Mark G. Agresti, MDMARK G. AGRESTI MD LLC · PALM BEACH, FLORIDA
GLP-1 DRUGS · PLAIN ENGLISH GUIDE · 2026
Ozempic, Wegovy & Zepbound:
The Complete Guide
What these drugs really do, who they help, what they risk — and why a psychiatrist thinks they may be the most important brain drugs of our lifetime.
By Mark G. Agresti, MD | Mark G. Agresti MD LLC | drmarkagresti.com | Palm Beach, Florida | April 2026
By now you have heard of Ozempic. Maybe you have a friend on it. Maybe your doctor mentioned it. Maybe you have seen the before-and-after photos flooding social media. These drugs — Ozempic, Wegovy, Zepbound, Mounjaro — have become some of the most talked-about medications in history. And for good reason: they work remarkably well for weight loss.
But here is what most people — and many doctors — do not fully appreciate: these are brain drugs. They act on reward circuits, dopamine pathways, and addiction centers deep inside your brain. That is why they crush food cravings so effectively. And it is also why they are showing up in research on alcohol addiction, opioid dependence, gambling disorder, depression, bulimia, and more.
I am Dr. Mark G. Agresti, a psychiatrist in Palm Beach, Florida, and the founder of Mark G. Agresti MD LLC. My goal with this article is simple: give you the complete picture — the good, the bad, and everything in between — in plain language that anyone can understand. No jargon. No fluff. Just what you need to know.
First: What Are These Drugs?
GLP-1 stands for glucagon-like peptide-1. It is a hormone your gut naturally produces when you eat. It tells your brain you are full, tells your pancreas to release insulin, and slows down digestion. GLP-1 drugs mimic this hormone — but stronger, and longer-lasting than anything your body makes naturally.
Here are the main players you have probably heard of:
Ozempic
Semaglutide
FDA approved for type 2 diabetes. Widely used off-label for weight loss. Weekly injection.
Wegovy
Semaglutide (higher dose)
FDA approved for weight loss in adults AND teens 12+. Same drug as Ozempic, higher dose.
Zepbound
Tirzepatide
FDA approved for weight loss. Dual GLP-1 + GIP agonist. Even greater weight loss than semaglutide alone.
Mounjaro
Tirzepatide
FDA approved for type 2 diabetes. Same drug as Zepbound. Often used off-label for weight loss.
Saxenda
Liraglutide
Older GLP-1, FDA approved for weight loss. Daily injection. Approved for teens 12+.
Victoza
Liraglutide
Same as Saxenda, approved for type 2 diabetes. Also used in addiction research.

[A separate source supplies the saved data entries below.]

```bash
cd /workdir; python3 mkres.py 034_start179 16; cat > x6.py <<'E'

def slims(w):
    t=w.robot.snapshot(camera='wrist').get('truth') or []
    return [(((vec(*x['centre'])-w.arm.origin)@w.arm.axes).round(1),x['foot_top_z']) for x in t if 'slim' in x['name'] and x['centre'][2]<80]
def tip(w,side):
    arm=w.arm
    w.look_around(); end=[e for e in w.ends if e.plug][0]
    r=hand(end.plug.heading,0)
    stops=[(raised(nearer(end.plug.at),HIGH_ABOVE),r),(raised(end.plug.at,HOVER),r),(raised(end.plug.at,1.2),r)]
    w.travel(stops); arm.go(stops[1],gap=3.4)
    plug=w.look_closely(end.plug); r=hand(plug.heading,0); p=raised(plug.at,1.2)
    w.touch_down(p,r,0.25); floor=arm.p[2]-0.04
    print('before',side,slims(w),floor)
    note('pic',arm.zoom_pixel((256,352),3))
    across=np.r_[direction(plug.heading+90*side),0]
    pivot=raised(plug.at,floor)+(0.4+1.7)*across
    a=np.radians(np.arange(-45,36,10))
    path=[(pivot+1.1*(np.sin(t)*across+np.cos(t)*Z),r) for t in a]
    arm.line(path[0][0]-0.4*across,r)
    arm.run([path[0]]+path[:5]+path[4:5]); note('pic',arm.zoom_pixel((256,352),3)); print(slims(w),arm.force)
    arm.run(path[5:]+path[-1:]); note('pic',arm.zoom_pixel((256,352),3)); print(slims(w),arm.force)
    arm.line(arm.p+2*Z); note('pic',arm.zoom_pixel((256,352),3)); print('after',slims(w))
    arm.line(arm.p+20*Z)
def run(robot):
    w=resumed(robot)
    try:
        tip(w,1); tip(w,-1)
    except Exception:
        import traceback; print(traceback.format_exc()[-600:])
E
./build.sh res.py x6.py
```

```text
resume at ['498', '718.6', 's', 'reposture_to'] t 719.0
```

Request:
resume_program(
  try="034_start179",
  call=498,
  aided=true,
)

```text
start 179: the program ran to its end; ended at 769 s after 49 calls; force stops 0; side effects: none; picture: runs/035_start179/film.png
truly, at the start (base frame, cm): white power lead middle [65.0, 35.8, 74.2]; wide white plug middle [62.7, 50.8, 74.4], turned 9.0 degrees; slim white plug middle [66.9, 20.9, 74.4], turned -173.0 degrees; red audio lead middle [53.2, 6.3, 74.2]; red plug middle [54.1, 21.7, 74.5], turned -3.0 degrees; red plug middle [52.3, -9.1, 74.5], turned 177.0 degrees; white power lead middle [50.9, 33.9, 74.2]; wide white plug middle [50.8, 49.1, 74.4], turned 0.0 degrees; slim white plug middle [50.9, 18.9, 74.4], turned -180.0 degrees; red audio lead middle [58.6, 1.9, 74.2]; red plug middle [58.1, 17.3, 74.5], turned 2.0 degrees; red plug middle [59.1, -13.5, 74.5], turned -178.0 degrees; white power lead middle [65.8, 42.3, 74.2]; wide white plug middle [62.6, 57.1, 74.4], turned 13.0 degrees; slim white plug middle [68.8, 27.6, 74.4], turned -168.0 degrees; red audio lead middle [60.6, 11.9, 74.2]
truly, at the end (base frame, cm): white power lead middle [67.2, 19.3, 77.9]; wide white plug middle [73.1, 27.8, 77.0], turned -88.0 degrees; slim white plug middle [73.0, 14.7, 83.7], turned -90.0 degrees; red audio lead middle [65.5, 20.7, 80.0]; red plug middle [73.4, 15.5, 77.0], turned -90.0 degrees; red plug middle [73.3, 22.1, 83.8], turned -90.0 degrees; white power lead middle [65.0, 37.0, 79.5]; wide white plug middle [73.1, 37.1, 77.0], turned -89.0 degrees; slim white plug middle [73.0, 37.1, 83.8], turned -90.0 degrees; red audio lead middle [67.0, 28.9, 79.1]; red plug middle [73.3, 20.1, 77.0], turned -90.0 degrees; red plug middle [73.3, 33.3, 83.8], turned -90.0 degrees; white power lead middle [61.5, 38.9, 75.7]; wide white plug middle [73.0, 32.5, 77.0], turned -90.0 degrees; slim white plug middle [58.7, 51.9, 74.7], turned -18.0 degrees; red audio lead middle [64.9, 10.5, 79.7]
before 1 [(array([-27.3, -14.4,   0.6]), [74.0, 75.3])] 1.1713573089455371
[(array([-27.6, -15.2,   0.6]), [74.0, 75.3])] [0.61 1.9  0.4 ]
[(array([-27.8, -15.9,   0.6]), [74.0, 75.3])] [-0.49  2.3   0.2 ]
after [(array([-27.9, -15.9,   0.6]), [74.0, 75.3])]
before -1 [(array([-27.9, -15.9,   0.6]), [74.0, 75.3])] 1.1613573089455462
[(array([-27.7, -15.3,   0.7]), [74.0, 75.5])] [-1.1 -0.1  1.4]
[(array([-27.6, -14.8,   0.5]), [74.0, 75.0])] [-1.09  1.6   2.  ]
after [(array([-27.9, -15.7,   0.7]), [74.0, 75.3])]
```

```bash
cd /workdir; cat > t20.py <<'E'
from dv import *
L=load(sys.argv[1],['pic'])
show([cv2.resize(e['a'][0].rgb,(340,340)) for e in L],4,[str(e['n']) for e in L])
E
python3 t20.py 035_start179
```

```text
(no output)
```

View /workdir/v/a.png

They all work the same basic way — mimicking GLP-1 — but differ in potency, dosing frequency, and which other receptors they also target. Zepbound and Mounjaro hit an additional hormone receptor (GIP), which is why they tend to produce even greater weight loss.
How They Work in the Brain — This Is the Big Deal
Here is the part your weight loss doctor probably did not explain. GLP-1 receptors are not just in your gut. They are scattered throughout your brain — including in regions that control:
- Hunger and appetite (hypothalamus)
- Pleasure and reward (nucleus accumbens, ventral tegmental area)
- Cravings and addiction (mesolimbic dopamine system)
- Mood and memory (hippocampus, prefrontal cortex)
- Stress and anxiety (amygdala)
When GLP-1 drugs activate receptors in the brain’s reward system, they turn down the dopamine response to pleasurable things. That is how they kill food cravings so effectively — your brain stops getting that big “reward hit” from eating. But here is the catch: dopamine does not have separate circuits for food versus alcohol versus gambling versus opioids. When you turn down the reward signal for one thing, you turn it down for everything.
That is simultaneously the most exciting and most concerning thing about these drugs.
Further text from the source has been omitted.